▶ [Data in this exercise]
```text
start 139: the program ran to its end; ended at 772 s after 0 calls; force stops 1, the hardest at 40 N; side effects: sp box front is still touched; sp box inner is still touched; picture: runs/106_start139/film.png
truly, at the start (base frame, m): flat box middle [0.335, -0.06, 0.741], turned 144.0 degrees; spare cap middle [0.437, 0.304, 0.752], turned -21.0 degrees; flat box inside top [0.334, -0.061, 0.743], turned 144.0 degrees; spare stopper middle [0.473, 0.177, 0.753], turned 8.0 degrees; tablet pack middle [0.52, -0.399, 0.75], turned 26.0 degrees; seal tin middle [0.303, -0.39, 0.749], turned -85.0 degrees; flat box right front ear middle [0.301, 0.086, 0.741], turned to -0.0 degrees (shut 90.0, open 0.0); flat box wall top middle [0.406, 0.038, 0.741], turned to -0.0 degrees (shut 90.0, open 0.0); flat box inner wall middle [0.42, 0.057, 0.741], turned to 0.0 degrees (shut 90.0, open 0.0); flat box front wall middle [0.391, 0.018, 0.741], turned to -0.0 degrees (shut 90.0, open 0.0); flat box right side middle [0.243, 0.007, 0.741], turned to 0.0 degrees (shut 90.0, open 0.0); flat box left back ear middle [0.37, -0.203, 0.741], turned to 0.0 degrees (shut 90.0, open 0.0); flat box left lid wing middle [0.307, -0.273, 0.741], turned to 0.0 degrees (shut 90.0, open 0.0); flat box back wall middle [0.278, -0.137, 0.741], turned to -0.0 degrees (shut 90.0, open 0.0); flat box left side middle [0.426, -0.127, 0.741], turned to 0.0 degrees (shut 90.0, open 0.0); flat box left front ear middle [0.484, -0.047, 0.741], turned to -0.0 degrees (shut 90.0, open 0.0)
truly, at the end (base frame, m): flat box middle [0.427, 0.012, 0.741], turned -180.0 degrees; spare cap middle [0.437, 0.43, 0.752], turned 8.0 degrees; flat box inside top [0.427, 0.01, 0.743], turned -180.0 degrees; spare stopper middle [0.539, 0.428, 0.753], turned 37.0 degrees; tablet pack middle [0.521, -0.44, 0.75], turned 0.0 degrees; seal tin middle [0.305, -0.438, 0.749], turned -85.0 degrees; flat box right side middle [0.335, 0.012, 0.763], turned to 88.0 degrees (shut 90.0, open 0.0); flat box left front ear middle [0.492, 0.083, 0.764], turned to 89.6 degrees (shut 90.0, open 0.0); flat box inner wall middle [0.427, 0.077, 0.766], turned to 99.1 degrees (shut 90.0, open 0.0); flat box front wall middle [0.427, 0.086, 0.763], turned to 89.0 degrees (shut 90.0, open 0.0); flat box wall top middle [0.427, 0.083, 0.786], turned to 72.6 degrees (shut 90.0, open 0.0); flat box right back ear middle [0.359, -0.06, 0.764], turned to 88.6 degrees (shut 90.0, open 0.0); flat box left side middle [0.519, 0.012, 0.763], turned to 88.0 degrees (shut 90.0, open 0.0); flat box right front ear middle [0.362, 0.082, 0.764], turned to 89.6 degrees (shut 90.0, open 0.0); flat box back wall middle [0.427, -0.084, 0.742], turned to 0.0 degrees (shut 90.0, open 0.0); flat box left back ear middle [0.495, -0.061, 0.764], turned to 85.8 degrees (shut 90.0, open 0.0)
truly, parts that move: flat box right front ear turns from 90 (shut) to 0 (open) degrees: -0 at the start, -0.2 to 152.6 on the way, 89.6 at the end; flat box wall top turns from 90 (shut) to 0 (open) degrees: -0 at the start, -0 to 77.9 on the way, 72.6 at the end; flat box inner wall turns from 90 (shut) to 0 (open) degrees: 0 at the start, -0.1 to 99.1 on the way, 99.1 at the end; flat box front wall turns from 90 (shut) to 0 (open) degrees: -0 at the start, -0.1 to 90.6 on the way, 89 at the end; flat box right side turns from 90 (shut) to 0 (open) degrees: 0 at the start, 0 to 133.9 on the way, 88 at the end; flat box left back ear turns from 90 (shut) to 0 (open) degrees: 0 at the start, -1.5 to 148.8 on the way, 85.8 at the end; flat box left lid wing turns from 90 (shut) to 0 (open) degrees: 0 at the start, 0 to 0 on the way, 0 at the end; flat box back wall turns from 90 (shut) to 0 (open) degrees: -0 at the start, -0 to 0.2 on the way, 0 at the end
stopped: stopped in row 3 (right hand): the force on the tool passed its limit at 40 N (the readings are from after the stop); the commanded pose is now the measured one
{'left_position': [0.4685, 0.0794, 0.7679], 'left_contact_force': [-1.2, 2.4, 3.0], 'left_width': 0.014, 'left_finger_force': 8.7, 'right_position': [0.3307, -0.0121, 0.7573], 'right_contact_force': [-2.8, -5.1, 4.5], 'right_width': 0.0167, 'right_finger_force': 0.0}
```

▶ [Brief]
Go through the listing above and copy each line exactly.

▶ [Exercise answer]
```text
start 139: the program ran to its end; ended at 772 s after 0 calls; force stops 1, the hardest at 40 N; side effects: sp box front is still touched; sp box inner is still touched; picture: runs/106_start139/film.png
truly, at the start (base frame, m): flat box middle [0.335, -0.06, 0.741], turned 144.0 degrees; spare cap middle [0.437, 0.304, 0.752], turned -21.0 degrees; flat box inside top [0.334, -0.061, 0.743], turned 144.0 degrees; spare stopper middle [0.473, 0.177, 0.753], turned 8.0 degrees; tablet pack middle [0.52, -0.399, 0.75], turned 26.0 degrees; seal tin middle [0.303, -0.39, 0.749], turned -85.0 degrees; flat box right front ear middle [0.301, 0.086, 0.741], turned to -0.0 degrees (shut 90.0, open 0.0); flat box wall top middle [0.406, 0.038, 0.741], turned to -0.0 degrees (shut 90.0, open 0.0); flat box inner wall middle [0.42, 0.057, 0.741], turned to 0.0 degrees (shut 90.0, open 0.0); flat box front wall middle [0.391, 0.018, 0.741], turned to -0.0 degrees (shut 90.0, open 0.0); flat box right side middle [0.243, 0.007, 0.741], turned to 0.0 degrees (shut 90.0, open 0.0); flat box left back ear middle [0.37, -0.203, 0.741], turned to 0.0 degrees (shut 90.0, open 0.0); flat box left lid wing middle [0.307, -0.273, 0.741], turned to 0.0 degrees (shut 90.0, open 0.0); flat box back wall middle [0.278, -0.137, 0.741], turned to -0.0 degrees (shut 90.0, open 0.0); flat box left side middle [0.426, -0.127, 0.741], turned to 0.0 degrees (shut 90.0, open 0.0); flat box left front ear middle [0.484, -0.047, 0.741], turned to -0.0 degrees (shut 90.0, open 0.0)
truly, at the end (base frame, m): flat box middle [0.427, 0.012, 0.741], turned -180.0 degrees; spare cap middle [0.437, 0.43, 0.752], turned 8.0 degrees; flat box inside top [0.427, 0.01, 0.743], turned -180.0 degrees; spare stopper middle [0.539, 0.428, 0.753], turned 37.0 degrees; tablet pack middle [0.521, -0.44, 0.75], turned 0.0 degrees; seal tin middle [0.305, -0.438, 0.749], turned -85.0 degrees; flat box right side middle [0.335, 0.012, 0.763], turned to 88.0 degrees (shut 90.0, open 0.0); flat box left front ear middle [0.492, 0.083, 0.764], turned to 89.6 degrees (shut 90.0, open 0.0); flat box inner wall middle [0.427, 0.077, 0.766], turned to 99.1 degrees (shut 90.0, open 0.0); flat box front wall middle [0.427, 0.086, 0.763], turned to 89.0 degrees (shut 90.0, open 0.0); flat box wall top middle [0.427, 0.083, 0.786], turned to 72.6 degrees (shut 90.0, open 0.0); flat box right back ear middle [0.359, -0.06, 0.764], turned to 88.6 degrees (shut 90.0, open 0.0); flat box left side middle [0.519, 0.012, 0.763], turned to 88.0 degrees (shut 90.0, open 0.0); flat box right front ear middle [0.362, 0.082, 0.764], turned to 89.6 degrees (shut 90.0, open 0.0); flat box back wall middle [0.427, -0.084, 0.742], turned to 0.0 degrees (shut 90.0, open 0.0); flat box left back ear middle [0.495, -0.061, 0.764], turned to 85.8 degrees (shut 90.0, open 0.0)
truly, parts that move: flat box right front ear turns from 90 (shut) to 0 (open) degrees: -0 at the start, -0.2 to 152.6 on the way, 89.6 at the end; flat box wall top turns from 90 (shut) to 0 (open) degrees: -0 at the start, -0 to 77.9 on the way, 72.6 at the end; flat box inner wall turns from 90 (shut) to 0 (open) degrees: 0 at the start, -0.1 to 99.1 on the way, 99.1 at the end; flat box front wall turns from 90 (shut) to 0 (open) degrees: -0 at the start, -0.1 to 90.6 on the way, 89 at the end; flat box right side turns from 90 (shut) to 0 (open) degrees: 0 at the start, 0 to 133.9 on the way, 88 at the end; flat box left back ear turns from 90 (shut) to 0 (open) degrees: 0 at the start, -1.5 to 148.8 on the way, 85.8 at the end; flat box left lid wing turns from 90 (shut) to 0 (open) degrees: 0 at the start, 0 to 0 on the way, 0 at the end; flat box back wall turns from 90 (shut) to 0 (open) degrees: -0 at the start, -0 to 0.2 on the way, 0 at the end
stopped: stopped in row 3 (right hand): the force on the tool passed its limit at 40 N (the readings are from after the stop); the commanded pose is now the measured one
{'left_position': [0.4685, 0.0794, 0.7679], 'left_contact_force': [-1.2, 2.4, 3.0], 'left_width': 0.014, 'left_finger_force': 8.7, 'right_position': [0.3307, -0.0121, 0.7573], 'right_contact_force': [-2.8, -5.1, 4.5], 'right_width': 0.0167, 'right_finger_force': 0.0}
```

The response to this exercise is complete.